A lot of skills are developed inside a child through art activities. To start with, communication is one key area that a child develops. When kids draw pictures, they express any particular thought or experience that they have faced in one time or the other. For instance: drawing homes, park or a drawing depicting parents is a quite popular habit among the children. They try to recollect a particular instance or experience by making a sketch of the event. Even when a child does not speak properly, the art books help them to communicate first.

Problem solving skills of an individual is also developed quite rapidly with the help of such books. The concept of art helps children to solve a complex problem. For instance: before coloring one has to decide what is the color is to be put in an animal or what will be the color of the house. Hence, the brain is engaged is filled with a number of questions that includes many whys and hows. Moreover, these books always allow a child to experiment and handle the art materials like crayons and sketch pens carefully.

Improving motor skills is one of the major benefits that a child gets by reading art and crafts books. It becomes a difficult process at least for a toddler to hold a paint brush or a crayon pencil properly in his hand. These books enable or encourage them to make proper use of the books thereby improving their motor skills. Apart from this, some craft books also require a child to cut paper in to specific shapes with the help of scissors or squeezing gum from bottle to fix paper cuts and many other motor works. Doing all these activities, help a child to have a control over all these materials.

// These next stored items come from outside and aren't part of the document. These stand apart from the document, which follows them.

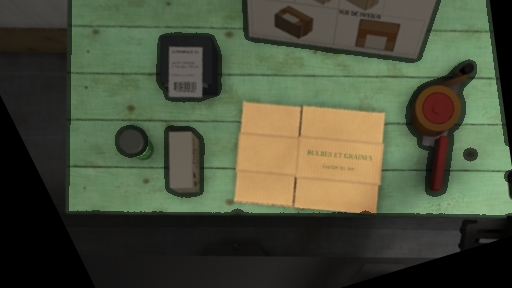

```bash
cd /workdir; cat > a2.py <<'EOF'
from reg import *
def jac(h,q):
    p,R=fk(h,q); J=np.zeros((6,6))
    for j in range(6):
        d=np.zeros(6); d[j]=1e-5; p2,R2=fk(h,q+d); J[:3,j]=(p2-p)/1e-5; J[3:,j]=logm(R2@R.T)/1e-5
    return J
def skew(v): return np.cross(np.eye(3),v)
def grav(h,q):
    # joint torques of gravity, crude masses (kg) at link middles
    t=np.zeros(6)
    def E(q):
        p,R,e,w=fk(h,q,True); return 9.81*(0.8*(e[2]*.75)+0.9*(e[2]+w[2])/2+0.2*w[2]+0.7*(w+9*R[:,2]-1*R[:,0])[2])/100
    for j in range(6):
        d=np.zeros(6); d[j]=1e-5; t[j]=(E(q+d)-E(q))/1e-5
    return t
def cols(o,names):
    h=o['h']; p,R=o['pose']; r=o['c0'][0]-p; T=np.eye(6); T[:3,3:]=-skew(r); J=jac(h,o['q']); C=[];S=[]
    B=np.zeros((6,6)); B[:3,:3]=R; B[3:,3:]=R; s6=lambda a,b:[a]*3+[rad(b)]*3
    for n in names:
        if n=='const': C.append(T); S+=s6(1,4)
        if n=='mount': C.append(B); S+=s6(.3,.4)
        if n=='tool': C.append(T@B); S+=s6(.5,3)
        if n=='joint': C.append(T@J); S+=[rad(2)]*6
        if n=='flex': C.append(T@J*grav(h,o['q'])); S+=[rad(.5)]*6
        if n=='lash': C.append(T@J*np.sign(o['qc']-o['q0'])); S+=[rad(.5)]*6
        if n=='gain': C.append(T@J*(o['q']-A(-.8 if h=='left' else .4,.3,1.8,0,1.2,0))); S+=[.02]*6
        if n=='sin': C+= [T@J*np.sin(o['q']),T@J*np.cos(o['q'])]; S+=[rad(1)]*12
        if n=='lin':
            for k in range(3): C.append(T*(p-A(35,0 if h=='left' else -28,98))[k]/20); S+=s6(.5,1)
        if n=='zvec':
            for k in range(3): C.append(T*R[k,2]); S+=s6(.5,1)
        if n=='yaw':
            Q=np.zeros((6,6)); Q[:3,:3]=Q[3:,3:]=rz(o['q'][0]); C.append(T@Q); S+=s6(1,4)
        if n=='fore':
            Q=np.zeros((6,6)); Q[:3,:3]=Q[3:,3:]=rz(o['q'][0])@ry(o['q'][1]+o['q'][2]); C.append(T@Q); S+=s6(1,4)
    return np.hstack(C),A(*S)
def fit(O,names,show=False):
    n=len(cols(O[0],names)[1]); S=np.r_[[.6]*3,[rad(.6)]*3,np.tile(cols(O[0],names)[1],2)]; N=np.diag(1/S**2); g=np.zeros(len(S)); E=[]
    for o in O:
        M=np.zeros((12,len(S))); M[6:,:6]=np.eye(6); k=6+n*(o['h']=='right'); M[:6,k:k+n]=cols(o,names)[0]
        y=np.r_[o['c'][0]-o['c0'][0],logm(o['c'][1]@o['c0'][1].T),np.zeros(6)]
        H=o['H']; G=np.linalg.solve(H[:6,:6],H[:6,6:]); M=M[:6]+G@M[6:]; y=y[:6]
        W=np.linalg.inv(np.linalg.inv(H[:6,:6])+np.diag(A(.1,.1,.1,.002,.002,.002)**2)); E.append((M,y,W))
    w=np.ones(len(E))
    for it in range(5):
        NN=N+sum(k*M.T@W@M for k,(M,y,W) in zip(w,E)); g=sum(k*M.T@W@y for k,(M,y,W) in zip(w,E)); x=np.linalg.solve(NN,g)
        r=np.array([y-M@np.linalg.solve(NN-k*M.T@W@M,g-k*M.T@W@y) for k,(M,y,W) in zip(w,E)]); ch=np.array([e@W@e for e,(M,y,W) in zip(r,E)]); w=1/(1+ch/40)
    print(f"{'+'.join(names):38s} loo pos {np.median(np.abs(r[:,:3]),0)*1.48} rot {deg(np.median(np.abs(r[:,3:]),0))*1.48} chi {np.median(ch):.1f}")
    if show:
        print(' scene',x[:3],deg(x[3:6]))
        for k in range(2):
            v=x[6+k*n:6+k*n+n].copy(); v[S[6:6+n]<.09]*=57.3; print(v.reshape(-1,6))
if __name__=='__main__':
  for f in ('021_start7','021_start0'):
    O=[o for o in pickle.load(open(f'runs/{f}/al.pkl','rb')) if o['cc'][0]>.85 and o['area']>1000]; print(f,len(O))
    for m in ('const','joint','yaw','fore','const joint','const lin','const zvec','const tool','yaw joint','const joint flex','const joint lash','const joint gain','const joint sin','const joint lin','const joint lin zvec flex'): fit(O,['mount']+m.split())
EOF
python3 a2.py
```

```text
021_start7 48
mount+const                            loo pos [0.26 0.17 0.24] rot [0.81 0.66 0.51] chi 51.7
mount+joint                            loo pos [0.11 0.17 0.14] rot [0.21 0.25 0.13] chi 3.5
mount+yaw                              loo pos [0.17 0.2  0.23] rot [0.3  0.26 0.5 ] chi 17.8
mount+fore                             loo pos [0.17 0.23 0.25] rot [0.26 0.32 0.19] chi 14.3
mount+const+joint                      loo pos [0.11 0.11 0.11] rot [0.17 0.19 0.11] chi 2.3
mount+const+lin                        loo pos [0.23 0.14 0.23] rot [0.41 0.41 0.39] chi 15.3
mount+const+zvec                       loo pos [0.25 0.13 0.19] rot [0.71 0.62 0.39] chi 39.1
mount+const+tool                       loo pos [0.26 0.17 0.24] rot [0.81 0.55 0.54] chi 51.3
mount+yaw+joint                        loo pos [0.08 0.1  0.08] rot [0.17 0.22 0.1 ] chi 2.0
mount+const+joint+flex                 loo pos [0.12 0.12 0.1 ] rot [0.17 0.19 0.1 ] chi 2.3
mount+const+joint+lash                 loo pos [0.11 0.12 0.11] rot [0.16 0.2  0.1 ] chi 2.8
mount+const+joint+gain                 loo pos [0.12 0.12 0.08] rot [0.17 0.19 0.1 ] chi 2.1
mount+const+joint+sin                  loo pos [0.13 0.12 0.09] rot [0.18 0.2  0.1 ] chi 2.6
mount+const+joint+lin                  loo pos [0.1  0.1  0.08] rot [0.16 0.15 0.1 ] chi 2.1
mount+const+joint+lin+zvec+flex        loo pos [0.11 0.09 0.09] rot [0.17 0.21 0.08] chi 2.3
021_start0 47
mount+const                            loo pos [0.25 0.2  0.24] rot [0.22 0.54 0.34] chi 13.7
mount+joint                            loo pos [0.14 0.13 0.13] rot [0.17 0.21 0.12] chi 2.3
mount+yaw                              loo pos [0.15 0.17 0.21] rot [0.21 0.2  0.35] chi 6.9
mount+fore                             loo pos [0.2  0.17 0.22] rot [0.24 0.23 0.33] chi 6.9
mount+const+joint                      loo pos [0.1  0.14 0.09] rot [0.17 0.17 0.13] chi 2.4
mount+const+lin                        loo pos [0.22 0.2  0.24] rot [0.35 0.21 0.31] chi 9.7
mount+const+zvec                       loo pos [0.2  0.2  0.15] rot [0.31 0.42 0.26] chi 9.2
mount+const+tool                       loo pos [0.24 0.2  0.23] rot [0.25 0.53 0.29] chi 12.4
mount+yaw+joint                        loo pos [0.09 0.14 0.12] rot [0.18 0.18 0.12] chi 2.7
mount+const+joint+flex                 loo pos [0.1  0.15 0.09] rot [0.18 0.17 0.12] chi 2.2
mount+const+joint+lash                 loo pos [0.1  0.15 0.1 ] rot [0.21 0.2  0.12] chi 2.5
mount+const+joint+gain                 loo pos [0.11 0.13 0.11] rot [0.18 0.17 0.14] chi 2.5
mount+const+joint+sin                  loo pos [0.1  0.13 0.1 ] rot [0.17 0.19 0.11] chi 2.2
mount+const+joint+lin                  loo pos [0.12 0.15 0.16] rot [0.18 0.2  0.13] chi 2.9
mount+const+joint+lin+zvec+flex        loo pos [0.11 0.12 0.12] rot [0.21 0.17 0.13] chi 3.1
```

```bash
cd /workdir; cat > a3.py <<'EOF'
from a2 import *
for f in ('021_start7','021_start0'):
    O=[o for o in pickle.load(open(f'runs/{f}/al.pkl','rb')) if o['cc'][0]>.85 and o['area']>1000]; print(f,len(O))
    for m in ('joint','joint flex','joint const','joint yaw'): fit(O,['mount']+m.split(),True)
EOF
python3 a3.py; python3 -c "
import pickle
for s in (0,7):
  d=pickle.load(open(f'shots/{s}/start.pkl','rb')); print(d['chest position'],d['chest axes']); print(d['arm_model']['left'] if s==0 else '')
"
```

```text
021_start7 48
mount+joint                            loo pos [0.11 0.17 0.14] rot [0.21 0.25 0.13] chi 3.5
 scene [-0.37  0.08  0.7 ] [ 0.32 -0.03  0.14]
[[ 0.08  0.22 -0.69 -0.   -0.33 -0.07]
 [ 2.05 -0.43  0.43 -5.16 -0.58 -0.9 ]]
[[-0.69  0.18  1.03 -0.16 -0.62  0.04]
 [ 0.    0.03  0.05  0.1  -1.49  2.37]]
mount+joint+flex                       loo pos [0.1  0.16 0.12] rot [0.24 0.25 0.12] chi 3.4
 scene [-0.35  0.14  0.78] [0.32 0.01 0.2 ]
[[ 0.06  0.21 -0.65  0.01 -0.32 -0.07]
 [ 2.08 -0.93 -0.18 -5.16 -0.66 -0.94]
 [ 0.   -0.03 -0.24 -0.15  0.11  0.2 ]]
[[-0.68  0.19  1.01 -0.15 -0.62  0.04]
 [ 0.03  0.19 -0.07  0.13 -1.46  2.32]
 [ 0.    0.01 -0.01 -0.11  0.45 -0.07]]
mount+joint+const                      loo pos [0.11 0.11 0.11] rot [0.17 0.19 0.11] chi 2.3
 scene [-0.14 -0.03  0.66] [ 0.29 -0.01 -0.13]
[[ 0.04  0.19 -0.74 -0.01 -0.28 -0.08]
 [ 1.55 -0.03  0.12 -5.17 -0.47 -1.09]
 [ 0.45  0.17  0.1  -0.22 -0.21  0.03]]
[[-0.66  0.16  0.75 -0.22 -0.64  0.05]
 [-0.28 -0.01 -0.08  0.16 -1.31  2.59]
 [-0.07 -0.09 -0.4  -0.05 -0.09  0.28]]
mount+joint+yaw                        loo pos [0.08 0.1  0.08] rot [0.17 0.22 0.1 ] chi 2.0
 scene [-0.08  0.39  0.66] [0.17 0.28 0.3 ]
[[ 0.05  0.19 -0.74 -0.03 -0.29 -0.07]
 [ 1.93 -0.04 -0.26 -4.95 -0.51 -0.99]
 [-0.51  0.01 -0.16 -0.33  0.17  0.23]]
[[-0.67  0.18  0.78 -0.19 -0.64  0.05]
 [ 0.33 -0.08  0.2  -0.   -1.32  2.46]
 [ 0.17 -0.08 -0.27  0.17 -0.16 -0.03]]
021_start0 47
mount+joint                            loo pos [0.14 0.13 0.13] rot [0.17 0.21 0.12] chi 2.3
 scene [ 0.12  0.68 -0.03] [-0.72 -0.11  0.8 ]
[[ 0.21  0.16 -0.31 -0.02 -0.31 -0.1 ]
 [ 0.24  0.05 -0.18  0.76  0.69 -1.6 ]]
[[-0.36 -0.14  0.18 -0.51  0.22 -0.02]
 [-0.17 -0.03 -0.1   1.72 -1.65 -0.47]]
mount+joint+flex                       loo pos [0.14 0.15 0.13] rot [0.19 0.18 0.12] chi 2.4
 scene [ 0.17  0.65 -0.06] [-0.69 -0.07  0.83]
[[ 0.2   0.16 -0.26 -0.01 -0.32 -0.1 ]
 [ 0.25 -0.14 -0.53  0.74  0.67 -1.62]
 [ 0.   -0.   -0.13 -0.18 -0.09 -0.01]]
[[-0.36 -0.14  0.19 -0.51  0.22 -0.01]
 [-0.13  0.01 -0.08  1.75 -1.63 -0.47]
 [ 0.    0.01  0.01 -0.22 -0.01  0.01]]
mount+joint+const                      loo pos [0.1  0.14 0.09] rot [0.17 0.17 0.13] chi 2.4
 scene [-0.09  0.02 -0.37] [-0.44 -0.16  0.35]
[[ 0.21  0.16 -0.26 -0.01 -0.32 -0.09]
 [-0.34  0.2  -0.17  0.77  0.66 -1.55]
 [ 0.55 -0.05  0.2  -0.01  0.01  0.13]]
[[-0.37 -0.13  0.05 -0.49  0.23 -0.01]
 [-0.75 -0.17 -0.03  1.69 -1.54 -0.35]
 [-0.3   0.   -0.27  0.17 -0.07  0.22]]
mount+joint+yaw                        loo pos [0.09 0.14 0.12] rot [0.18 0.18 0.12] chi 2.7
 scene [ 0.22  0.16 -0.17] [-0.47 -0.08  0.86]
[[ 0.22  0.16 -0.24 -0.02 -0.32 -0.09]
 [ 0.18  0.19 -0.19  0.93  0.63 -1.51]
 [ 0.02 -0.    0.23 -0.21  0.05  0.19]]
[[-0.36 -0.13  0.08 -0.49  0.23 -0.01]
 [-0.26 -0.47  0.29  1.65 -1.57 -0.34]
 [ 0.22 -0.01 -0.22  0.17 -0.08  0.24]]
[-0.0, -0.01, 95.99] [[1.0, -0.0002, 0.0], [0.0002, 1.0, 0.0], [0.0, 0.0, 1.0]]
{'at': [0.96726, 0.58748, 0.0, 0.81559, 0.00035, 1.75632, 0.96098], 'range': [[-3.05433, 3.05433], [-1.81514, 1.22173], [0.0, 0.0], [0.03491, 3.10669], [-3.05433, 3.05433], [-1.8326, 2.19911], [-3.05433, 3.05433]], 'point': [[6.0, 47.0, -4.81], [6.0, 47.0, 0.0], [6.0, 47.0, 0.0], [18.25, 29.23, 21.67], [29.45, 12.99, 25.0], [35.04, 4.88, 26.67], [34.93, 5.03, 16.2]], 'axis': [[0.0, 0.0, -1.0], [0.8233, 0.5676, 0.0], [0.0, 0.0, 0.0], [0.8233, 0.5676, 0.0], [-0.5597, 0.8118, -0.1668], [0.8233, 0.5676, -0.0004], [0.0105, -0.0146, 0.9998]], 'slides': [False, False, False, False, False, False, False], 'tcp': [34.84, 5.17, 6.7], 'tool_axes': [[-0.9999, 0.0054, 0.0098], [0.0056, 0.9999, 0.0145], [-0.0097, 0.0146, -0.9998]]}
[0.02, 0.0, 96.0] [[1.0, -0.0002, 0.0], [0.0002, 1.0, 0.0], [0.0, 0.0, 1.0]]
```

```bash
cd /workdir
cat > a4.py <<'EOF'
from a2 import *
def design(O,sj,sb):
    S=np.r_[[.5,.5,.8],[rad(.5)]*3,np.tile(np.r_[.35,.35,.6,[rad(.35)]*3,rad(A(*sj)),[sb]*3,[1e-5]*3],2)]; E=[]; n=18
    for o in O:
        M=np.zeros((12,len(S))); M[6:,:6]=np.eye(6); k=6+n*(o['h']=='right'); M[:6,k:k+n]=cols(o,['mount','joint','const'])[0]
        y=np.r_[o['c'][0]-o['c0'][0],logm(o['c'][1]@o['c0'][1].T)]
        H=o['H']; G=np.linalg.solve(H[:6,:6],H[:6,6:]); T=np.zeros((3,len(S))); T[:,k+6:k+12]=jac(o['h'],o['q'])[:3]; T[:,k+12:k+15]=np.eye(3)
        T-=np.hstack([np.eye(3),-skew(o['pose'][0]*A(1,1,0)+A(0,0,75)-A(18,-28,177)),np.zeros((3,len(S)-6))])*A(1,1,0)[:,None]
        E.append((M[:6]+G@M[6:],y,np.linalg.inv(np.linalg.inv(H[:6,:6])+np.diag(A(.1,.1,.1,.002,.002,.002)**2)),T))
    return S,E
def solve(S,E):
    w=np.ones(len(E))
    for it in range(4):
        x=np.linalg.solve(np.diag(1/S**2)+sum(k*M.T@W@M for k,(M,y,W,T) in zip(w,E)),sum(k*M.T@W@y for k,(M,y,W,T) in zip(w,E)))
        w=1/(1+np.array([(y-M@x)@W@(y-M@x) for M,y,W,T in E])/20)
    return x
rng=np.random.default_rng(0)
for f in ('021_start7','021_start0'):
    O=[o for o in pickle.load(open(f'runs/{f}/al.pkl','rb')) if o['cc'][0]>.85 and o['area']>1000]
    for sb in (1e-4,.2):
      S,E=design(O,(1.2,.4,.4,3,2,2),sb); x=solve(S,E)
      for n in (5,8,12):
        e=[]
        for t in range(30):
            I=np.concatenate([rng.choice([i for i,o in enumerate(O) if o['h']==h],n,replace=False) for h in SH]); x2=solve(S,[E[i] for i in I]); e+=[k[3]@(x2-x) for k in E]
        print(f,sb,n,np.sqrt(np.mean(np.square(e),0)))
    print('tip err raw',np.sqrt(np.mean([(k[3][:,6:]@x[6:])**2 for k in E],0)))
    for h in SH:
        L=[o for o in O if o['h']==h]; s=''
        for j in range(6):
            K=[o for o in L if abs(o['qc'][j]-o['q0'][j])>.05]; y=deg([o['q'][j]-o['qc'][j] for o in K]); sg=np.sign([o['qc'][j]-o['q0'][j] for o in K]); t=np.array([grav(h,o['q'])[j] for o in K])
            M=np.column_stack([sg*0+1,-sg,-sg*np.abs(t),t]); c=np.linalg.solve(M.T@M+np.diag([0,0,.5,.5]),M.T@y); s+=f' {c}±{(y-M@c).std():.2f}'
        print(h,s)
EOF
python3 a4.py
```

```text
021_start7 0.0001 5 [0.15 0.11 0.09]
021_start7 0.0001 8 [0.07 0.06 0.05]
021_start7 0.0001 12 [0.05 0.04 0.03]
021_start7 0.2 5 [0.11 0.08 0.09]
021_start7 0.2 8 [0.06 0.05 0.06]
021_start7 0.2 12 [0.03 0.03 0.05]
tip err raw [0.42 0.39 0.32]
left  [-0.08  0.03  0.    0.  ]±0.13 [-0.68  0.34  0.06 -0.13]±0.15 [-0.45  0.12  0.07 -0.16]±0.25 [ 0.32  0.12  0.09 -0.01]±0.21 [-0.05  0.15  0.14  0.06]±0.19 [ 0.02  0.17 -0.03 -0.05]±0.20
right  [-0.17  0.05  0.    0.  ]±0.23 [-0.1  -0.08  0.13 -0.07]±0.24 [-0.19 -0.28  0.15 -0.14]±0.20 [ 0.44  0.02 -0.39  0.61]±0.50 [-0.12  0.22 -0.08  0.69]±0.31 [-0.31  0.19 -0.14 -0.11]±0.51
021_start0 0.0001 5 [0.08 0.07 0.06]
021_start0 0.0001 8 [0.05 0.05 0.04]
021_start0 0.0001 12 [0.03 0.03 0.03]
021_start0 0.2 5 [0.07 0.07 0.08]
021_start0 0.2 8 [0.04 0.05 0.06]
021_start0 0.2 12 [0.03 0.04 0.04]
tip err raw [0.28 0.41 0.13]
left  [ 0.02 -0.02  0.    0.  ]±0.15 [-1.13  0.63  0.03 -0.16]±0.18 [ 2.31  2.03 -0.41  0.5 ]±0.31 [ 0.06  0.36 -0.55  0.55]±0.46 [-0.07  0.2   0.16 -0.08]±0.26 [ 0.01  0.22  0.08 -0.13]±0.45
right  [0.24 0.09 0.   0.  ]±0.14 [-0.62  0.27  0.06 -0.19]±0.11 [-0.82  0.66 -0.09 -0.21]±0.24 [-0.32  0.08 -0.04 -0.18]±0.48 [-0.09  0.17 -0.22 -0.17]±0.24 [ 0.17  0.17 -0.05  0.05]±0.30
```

Creativity is another important area where the art & craft books hold an advantage over all other books. Few of the books come with exercises that ask the reader to color or sketch either an animal or a figure from their own mind. Thus, the child uses his or her thinking capability and expresses the ideas by exposing the creative potential of their brain. It also stimulates the cells of the brain as it5 requires a lot of analysis and experimentation.